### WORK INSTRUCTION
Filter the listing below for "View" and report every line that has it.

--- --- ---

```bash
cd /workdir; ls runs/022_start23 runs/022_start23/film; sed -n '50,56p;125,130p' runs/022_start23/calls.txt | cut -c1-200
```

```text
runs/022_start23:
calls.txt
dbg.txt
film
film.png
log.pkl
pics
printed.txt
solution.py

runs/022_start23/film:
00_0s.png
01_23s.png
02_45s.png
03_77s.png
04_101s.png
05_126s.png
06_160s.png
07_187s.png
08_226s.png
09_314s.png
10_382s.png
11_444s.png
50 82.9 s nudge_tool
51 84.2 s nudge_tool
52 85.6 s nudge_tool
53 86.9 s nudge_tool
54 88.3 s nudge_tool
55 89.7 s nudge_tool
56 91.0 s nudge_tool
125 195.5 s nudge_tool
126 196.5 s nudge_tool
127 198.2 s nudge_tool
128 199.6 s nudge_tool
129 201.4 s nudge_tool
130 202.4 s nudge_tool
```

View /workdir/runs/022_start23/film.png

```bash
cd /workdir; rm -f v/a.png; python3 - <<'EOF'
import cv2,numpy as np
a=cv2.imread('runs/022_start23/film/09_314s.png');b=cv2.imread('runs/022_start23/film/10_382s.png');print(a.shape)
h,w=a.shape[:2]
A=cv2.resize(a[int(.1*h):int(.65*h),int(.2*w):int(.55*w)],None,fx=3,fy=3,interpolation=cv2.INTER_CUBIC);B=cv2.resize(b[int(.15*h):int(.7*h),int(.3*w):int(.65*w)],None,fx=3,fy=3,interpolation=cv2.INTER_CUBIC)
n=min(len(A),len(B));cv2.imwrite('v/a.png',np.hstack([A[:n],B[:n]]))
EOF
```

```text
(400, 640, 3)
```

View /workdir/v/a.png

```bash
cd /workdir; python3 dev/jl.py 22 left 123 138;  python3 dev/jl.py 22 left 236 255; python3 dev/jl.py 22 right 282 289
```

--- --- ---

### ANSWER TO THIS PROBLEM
View /workdir/runs/022_start23/film.png
View /workdir/v/a.png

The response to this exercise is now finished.